Concerning the BMW cars, my understanding is that State Security Operatives stormed the Kufuor's' residence to check the cars there. They took three away and left him with the three vehicles which later became the subject of controversy. Now my questions are: Why did they not go with all the vehicles which the operatives claimed were state property at the time they stormed his residence? Why did they leave the three cars behind? Were the vehicles deliberately left there so that they could use them as an excuse to embarrass the immediate past President?
And even, if at all they wanted to retrieve those vehicles, was that the best way to go about it? Should it be put in the public domain? Was there any need to issue an ultimatum to the former President? What would have happened if those vehicles were not returned after the expiration of the ultimatum? Was there no dignified way the matter could have been resolved amicably instead of resorting to a deliberate attempt calculated to embarrass President Kufuor? The way and manner the National Security Co-coordinator is going about the “whole show” gives one the impression that he has a personal score to settle with the immediate past President. One should not expect such a language to come from a person holding such a sensitive position as National Security Co-coordinator.
This is one of the reasons why during the Kufuor Administration, I wrote a piece titled, “A School to Re-orientate Government Appointees is a Must”. I would want readers and the National Security Coordinator to go back and read that piece. It will help calm down tension in the country.

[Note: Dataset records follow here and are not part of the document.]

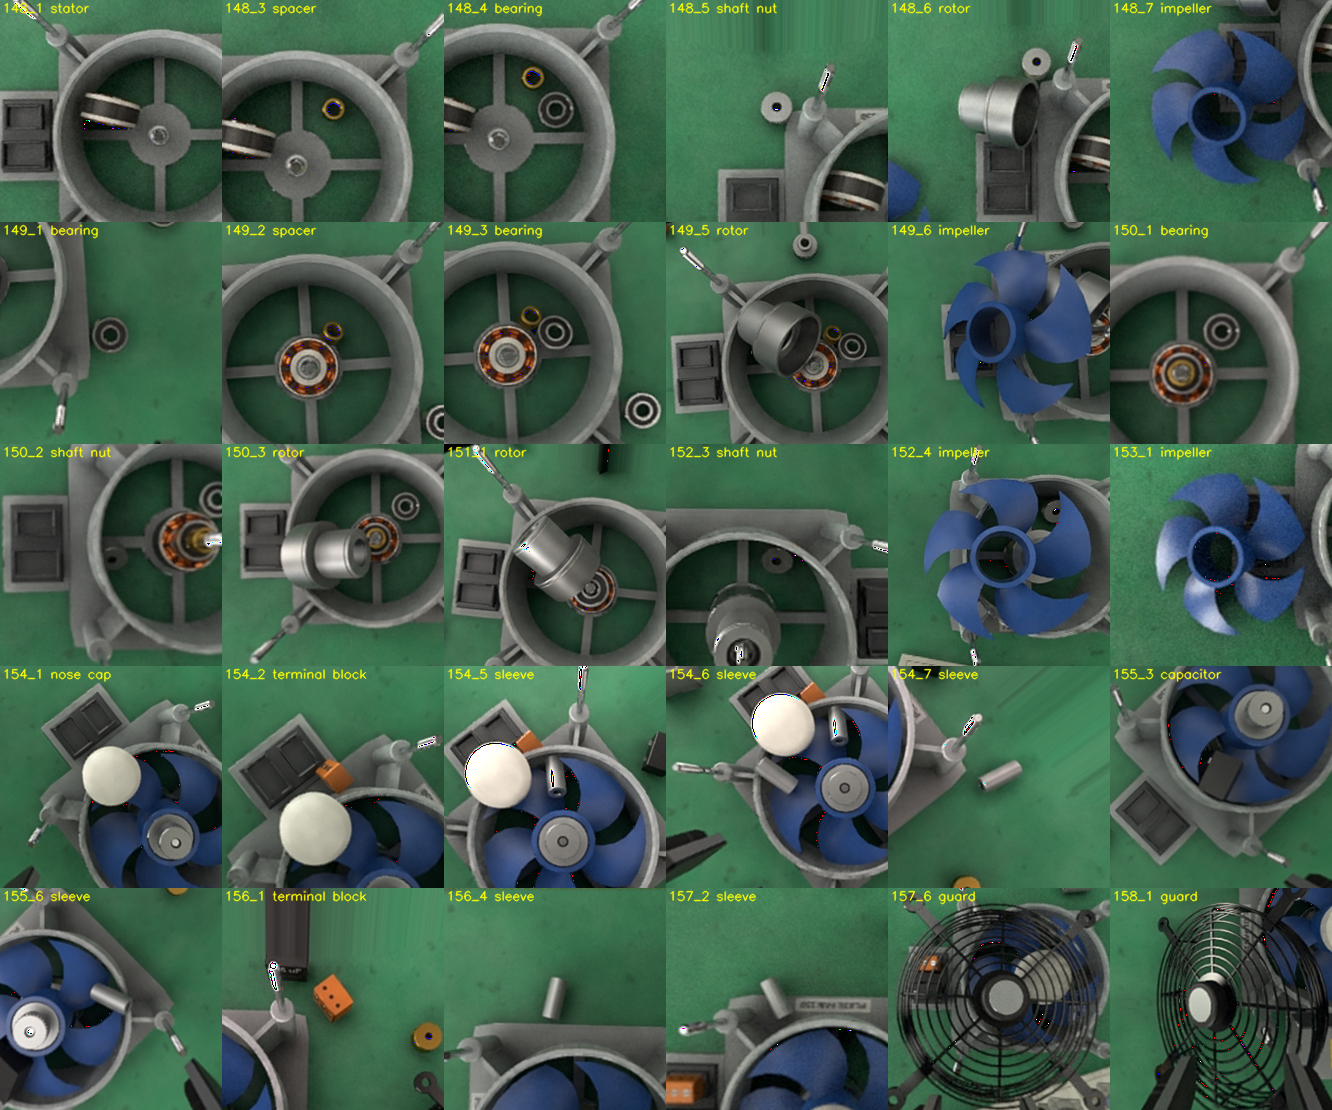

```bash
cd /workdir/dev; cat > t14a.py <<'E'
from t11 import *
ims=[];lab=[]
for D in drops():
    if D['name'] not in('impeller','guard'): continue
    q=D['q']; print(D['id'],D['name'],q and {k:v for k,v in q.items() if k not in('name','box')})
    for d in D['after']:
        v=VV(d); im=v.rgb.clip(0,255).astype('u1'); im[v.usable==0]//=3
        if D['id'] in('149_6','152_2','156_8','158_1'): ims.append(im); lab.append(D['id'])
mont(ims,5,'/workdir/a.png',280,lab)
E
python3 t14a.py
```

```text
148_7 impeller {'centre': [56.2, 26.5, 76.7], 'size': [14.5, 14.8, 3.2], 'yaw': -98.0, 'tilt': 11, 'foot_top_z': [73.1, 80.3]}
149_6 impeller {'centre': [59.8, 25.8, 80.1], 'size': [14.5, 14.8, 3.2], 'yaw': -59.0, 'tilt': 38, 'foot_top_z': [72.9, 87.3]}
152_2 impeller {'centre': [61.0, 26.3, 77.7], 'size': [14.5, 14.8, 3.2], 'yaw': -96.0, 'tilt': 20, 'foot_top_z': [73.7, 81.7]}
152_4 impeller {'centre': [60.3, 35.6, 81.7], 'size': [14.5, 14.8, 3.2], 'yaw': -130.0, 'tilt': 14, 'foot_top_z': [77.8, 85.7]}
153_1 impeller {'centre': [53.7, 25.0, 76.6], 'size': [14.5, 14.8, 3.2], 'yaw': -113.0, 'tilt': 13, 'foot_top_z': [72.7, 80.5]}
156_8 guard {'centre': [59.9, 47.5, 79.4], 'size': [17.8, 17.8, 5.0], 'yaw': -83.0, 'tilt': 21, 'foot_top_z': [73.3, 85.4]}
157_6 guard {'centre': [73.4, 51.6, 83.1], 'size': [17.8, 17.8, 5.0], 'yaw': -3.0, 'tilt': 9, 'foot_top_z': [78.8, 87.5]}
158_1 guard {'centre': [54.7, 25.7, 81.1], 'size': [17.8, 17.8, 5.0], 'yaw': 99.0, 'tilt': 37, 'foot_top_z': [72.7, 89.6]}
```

And by the way, when he said Kufuor went with some security gadgets meant for the protection of the sitting President, the National Security Coordinator should have gone ahead and mention the so-called security apparatus the immediate past President is alleged to have taken away. What are they and who told him they are with ex- President Kufuor? And if he could say with emphasis that they are with ex-President Kufuor, what prevents him from telling us the names of the Minister who are with the so-called “missing cars”? He could not and cannot mention any names because there are no cars with any former minister. Let them arrest and prosecute any former minister or top government functionary who is found with any government car and I will applaud him for a job well done.
All that I have attempted to do is that, the time has come for us to move this nation forward. Whatever we did in ignorance should not be repeated. Let us do things in a civilized manner. To those who get up to abuse Ex President Kufuor and his ministers and refer to them as thieves, I would advise them to compile all the information at their disposal and hand them over to the appropriate authorities to enable them effect arrest and prosecution. If they did not trust the judiciary during the NPP's administration, this is the time to make their move since the judiciary is now under them. The ball is now in their court and they can play it the way they want.
Let us all try to build one and united country devoid of rancour, bitterness, acrimony and divisiveness. Let us strive to build on what our forefathers bequeathed to us. The past cannot be changed. But we must work through the present in order to shape the future.